Stability-Preserving Slip Control of Articulated Heavy Vehicles Using Adaptive Longitudinal Slip Limits Derived from Phase Portraits

Abstract

Ensuring the lateral stability of articulated heavy vehicles (AHVs) is critical for road safety, as they are susceptible to dangerous instability modes like jackknifing and trailer swing. Conventional stability control systems often rely on fixed slip thresholds, which may utilize higher slip limits than the proven safe limits under certain conditions, such as dynamic maneuvers involving high lateral accelerations. This thesis proposes an adaptive framework that determines safe longitudinal slip limits using phase portrait analysis. A computationally efficient, non-linear single-track model of a tractor-semitrailer combination was developed and validated against the high-fidelity simulation environment, Volvo Transport Model (VTM). The core of the methodology involves reducing the complex dynamics into a series of 2D phase planes for both the tractor and trailer units.
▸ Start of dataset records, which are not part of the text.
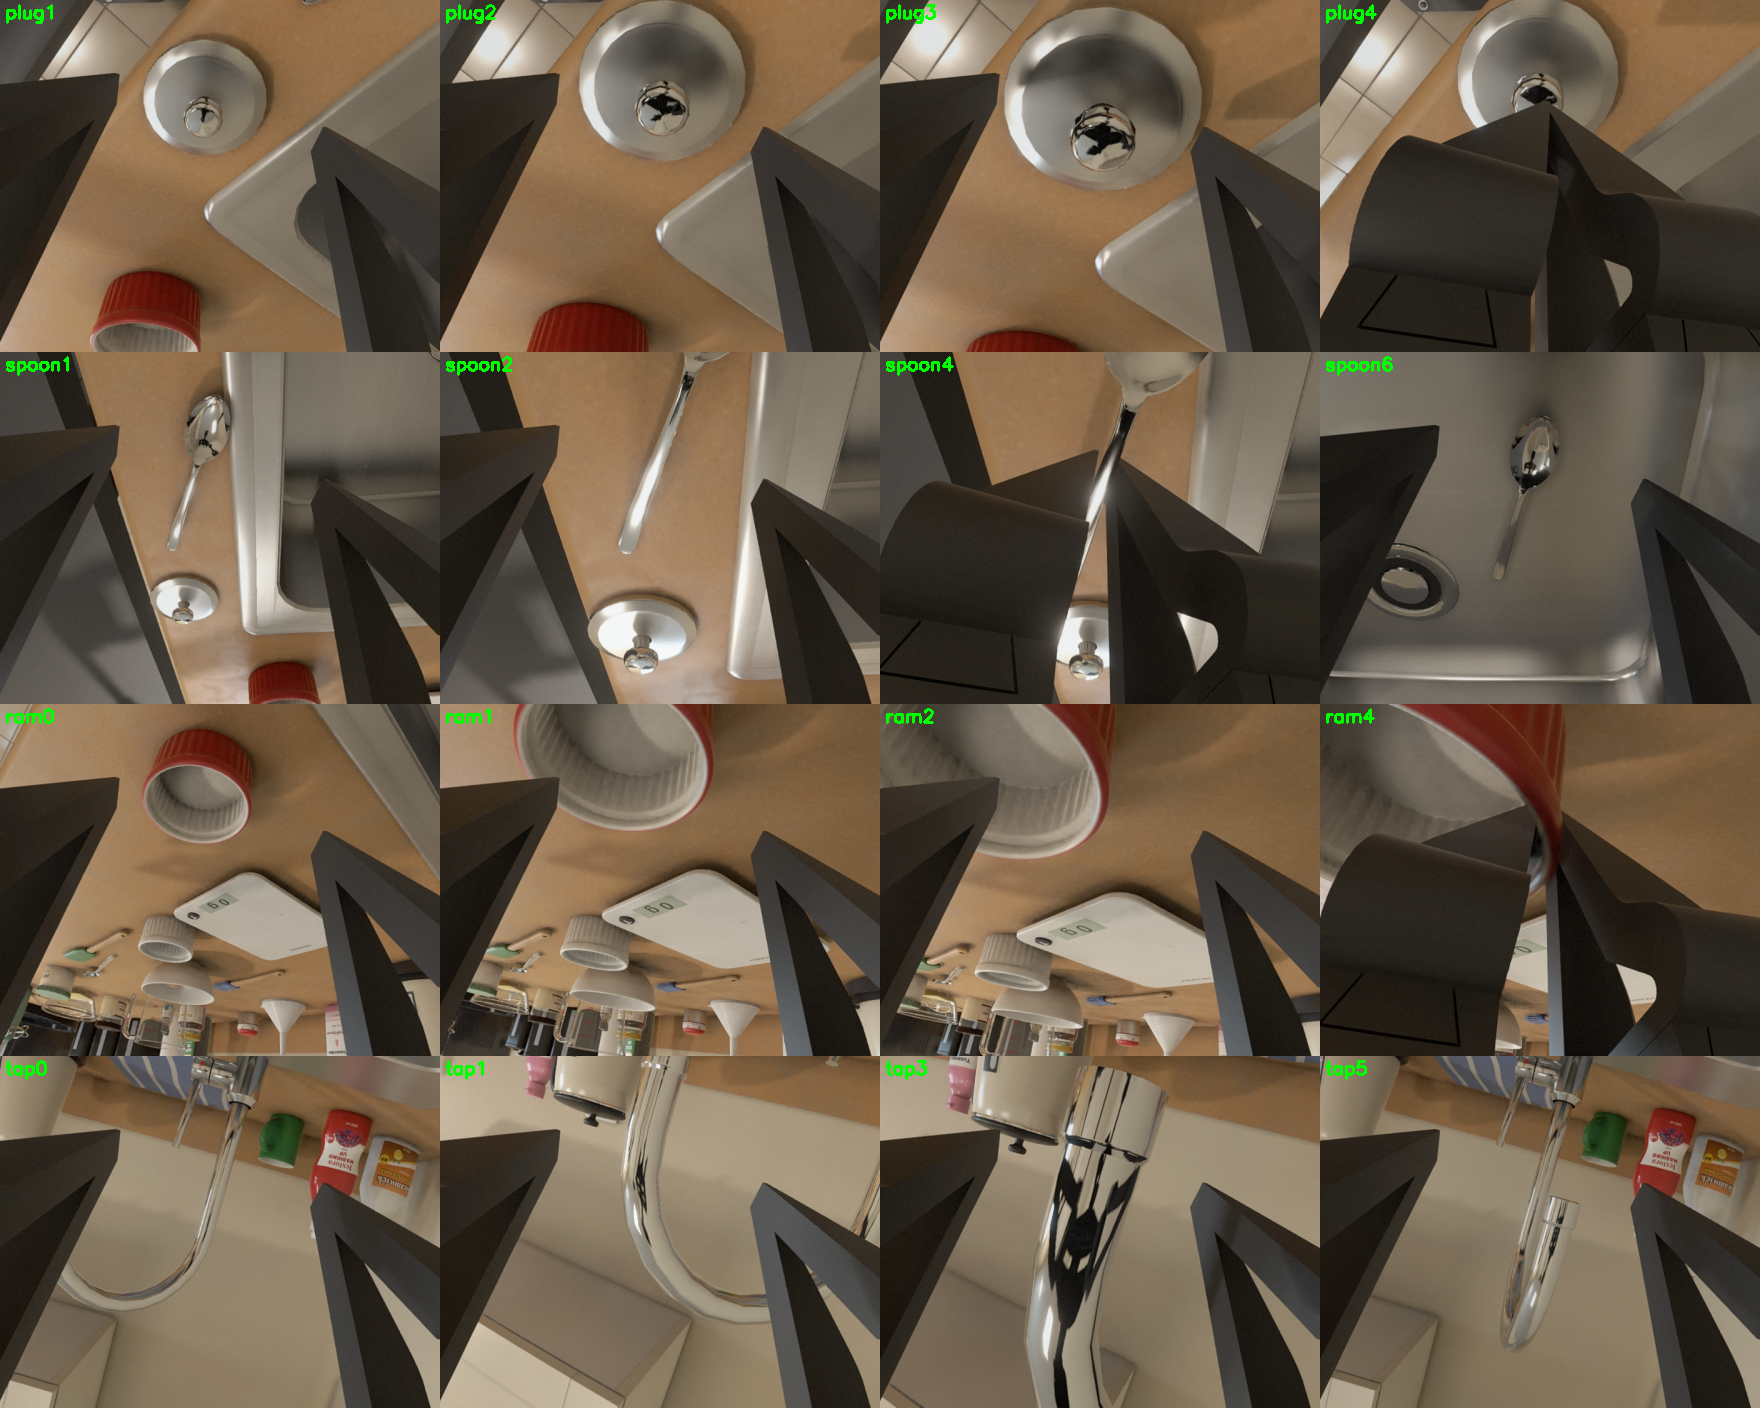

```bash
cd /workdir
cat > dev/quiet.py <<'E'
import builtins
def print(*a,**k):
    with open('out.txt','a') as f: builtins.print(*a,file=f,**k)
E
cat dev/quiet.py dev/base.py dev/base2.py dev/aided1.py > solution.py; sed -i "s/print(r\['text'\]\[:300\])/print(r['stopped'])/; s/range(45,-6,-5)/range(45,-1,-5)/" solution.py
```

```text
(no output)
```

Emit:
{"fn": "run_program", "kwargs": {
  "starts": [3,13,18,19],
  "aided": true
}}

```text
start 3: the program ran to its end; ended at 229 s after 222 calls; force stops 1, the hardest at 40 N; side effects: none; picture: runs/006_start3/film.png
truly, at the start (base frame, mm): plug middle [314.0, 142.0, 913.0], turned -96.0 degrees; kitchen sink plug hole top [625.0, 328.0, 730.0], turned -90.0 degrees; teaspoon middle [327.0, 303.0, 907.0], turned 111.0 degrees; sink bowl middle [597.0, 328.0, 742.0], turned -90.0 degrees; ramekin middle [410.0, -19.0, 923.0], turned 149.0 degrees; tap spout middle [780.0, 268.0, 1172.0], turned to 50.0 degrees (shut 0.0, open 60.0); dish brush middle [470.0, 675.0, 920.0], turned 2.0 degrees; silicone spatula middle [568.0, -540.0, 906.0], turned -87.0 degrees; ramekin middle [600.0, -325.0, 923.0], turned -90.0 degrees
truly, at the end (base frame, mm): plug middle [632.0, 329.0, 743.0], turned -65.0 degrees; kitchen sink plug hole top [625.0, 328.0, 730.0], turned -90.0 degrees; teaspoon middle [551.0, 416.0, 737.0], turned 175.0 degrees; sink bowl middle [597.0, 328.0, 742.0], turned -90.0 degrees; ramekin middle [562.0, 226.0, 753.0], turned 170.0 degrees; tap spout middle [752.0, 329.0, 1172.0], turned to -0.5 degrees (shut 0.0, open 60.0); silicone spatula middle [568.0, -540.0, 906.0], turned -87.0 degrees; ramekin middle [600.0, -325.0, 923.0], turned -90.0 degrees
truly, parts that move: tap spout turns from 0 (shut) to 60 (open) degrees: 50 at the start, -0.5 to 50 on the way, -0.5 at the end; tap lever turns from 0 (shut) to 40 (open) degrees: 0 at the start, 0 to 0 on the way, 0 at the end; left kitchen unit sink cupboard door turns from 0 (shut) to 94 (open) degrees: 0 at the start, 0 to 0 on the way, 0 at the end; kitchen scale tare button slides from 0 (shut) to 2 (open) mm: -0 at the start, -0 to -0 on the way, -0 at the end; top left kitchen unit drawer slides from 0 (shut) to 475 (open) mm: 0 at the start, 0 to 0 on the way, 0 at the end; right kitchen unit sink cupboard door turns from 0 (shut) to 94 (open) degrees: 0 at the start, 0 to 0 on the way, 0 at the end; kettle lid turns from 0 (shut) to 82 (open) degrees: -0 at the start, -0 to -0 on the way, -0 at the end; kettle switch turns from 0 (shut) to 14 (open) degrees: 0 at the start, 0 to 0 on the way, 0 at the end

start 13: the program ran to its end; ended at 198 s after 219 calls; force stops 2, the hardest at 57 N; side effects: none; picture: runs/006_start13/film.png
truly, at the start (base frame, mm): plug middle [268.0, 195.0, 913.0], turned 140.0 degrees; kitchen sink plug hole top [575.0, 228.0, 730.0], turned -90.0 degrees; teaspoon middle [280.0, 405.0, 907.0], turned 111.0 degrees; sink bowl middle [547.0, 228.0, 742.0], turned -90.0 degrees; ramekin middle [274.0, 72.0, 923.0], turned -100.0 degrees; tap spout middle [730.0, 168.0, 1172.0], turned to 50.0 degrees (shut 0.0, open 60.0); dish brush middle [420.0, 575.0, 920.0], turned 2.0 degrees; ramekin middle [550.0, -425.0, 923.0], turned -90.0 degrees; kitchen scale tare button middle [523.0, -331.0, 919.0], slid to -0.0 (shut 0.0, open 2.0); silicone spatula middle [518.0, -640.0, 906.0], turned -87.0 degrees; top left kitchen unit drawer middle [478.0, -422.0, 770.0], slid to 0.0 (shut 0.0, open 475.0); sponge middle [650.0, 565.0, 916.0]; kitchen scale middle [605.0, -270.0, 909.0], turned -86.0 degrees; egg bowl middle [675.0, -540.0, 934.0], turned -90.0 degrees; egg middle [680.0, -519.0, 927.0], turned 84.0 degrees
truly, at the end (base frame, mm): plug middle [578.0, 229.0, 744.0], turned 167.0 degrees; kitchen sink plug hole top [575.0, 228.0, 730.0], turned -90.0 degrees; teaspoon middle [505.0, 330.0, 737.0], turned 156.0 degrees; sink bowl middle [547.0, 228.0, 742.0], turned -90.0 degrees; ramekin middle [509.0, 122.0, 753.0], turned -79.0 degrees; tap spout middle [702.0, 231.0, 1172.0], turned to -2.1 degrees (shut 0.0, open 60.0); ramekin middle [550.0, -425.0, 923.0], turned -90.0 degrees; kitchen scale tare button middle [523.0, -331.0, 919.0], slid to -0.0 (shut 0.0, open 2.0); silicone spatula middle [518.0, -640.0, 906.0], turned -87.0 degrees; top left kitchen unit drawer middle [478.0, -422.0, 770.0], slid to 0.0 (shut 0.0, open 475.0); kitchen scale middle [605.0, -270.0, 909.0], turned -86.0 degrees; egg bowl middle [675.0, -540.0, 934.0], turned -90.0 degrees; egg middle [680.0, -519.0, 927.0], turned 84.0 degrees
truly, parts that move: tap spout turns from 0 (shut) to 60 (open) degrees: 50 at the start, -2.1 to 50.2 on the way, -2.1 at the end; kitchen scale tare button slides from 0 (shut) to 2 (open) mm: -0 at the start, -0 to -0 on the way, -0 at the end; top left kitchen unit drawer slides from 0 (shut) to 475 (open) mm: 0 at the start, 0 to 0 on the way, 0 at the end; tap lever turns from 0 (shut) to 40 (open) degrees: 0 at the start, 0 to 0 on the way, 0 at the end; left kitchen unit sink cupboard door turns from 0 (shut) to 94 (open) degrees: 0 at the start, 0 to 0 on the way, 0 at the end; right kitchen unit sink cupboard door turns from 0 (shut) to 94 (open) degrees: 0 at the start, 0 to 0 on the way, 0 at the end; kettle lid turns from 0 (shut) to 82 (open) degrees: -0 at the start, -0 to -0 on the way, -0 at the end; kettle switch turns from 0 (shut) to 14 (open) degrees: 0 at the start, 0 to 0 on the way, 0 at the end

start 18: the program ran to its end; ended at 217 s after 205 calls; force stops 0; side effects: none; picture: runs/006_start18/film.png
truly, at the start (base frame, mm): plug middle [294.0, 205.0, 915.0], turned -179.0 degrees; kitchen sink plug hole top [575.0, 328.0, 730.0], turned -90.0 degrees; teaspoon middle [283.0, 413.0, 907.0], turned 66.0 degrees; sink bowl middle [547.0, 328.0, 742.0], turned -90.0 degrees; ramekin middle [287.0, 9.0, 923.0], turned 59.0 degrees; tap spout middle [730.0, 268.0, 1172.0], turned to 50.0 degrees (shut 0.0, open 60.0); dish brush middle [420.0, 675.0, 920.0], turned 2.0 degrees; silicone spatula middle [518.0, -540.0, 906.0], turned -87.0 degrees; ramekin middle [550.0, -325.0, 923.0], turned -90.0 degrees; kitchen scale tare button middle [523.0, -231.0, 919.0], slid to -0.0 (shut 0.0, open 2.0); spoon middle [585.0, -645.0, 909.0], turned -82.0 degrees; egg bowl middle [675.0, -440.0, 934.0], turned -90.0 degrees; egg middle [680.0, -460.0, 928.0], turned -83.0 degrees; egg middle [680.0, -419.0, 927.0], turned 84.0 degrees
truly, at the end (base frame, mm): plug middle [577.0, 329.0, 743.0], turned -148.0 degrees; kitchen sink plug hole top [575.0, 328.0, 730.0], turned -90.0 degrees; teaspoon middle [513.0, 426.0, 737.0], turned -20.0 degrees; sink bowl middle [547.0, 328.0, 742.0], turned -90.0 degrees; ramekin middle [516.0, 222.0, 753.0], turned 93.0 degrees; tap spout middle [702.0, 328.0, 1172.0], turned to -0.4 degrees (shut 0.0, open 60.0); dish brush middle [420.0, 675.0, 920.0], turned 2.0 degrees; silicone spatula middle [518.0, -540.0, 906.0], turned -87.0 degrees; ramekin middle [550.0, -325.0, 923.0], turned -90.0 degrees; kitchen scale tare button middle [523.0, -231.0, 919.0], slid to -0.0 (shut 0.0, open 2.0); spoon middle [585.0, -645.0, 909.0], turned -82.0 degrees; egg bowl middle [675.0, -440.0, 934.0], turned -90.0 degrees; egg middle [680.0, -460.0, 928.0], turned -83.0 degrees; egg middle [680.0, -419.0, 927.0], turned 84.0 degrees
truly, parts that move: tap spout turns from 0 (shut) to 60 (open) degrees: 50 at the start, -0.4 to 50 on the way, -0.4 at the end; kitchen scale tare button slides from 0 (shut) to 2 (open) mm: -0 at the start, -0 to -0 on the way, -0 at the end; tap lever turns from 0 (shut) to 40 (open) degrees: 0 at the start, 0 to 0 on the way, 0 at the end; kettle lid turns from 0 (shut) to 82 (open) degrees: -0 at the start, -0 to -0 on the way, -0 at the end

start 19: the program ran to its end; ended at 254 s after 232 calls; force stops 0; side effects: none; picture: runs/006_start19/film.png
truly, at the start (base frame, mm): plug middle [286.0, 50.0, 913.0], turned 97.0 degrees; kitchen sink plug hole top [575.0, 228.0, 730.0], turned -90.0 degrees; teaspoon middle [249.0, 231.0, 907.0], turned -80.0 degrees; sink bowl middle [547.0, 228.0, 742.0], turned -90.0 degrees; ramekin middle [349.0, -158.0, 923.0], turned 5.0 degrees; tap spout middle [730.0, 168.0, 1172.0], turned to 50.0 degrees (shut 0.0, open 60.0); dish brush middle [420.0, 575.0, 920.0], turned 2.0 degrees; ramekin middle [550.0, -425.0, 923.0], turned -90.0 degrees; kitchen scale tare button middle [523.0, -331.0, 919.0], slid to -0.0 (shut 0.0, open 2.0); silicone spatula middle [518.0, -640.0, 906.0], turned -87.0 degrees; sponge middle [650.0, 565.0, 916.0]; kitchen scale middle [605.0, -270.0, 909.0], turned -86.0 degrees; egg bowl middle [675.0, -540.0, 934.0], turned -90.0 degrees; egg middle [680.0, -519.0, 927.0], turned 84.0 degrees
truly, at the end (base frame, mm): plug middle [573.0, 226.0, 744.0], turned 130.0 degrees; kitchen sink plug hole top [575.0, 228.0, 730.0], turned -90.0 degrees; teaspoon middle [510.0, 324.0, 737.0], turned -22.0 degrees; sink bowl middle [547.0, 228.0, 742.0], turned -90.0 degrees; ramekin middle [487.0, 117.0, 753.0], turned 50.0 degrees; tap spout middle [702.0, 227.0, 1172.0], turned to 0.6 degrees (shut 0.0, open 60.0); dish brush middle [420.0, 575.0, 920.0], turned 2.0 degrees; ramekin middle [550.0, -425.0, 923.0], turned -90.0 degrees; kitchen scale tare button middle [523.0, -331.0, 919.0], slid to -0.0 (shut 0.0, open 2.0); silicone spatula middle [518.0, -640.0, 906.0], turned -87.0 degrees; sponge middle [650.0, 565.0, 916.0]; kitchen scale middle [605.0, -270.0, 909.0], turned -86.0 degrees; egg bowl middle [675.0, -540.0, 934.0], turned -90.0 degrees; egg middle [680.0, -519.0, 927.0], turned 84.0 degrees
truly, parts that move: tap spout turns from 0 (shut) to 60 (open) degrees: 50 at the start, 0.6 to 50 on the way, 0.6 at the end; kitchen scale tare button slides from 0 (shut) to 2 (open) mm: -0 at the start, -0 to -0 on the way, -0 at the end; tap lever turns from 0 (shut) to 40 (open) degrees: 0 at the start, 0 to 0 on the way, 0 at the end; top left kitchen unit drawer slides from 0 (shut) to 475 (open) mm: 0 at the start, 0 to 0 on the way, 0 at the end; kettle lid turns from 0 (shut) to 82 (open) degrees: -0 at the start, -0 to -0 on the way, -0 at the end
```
Stability for each point on the phase plane is systematically classified using Largest Lyapunov Exponent (LLE), allowing for the automated generation of Safe Operating Envelopes (SOEs). This work establishes a robust methodology for generating state-dependent stability limits, laying the foundation for advanced control allocation strategies that can enhance the safety of AHVs by dynamically constraining actuator requests to remain within a safe region. The practical utility of this framework was demonstrated by designing and implementing two distinct control strategies in VTM. The first, an offline controller, utilizes the pre-computed SOEs as a multi-dimensional lookup table to adaptively constrain driver slip requests. The second, an online controller, was developed to generate these stability limits dynamically within the simulation, showcasing a pathway toward fully adaptive in-vehicle systems. The performance of both controllers confirms that the SOE-based approach can effectively prevent instability while maximizing the vehicle’s handling limit.